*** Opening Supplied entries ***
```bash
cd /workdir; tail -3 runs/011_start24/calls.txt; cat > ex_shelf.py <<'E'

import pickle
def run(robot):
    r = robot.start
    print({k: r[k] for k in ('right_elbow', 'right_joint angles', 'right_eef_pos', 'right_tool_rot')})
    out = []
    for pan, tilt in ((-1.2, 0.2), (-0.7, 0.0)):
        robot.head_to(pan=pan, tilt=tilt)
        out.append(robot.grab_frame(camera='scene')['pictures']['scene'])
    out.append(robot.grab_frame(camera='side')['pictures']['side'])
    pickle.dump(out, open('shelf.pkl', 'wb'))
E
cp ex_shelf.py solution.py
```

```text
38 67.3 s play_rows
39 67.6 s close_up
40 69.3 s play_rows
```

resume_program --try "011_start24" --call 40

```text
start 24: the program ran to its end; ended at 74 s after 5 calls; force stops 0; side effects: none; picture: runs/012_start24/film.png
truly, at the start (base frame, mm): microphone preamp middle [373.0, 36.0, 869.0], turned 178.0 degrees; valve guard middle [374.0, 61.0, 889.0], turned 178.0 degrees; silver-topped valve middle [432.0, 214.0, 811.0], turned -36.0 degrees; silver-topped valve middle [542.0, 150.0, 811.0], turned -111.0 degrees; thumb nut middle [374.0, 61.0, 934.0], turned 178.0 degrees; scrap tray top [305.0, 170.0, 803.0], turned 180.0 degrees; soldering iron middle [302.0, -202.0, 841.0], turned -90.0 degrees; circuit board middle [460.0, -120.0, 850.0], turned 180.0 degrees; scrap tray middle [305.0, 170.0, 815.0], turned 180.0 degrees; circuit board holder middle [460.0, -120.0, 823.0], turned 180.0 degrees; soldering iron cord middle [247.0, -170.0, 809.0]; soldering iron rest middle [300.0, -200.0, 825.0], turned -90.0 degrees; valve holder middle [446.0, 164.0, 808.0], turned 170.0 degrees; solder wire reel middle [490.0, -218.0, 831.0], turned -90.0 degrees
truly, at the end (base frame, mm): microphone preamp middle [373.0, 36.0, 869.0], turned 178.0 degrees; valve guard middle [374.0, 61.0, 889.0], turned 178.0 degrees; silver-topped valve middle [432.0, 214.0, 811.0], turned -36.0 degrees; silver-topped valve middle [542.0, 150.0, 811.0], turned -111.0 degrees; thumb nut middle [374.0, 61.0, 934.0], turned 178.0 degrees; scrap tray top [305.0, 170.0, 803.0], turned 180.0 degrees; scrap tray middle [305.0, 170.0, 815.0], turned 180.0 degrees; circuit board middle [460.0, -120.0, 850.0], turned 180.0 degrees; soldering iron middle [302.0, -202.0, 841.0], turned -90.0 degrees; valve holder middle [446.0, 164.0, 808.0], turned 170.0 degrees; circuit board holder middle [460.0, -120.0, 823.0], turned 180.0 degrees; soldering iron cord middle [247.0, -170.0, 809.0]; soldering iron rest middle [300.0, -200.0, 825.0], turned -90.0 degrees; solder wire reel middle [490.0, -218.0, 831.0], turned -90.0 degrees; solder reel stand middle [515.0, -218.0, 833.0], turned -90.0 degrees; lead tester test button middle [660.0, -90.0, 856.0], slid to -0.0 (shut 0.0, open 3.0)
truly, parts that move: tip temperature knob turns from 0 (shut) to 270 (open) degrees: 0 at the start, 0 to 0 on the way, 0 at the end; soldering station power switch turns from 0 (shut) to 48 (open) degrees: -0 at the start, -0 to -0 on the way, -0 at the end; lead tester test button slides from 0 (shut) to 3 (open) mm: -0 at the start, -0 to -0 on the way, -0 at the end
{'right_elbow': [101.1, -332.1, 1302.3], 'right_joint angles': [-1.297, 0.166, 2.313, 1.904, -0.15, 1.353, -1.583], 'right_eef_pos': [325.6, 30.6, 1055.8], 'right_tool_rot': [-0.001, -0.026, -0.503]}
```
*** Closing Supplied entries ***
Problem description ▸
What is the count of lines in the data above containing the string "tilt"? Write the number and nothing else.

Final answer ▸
2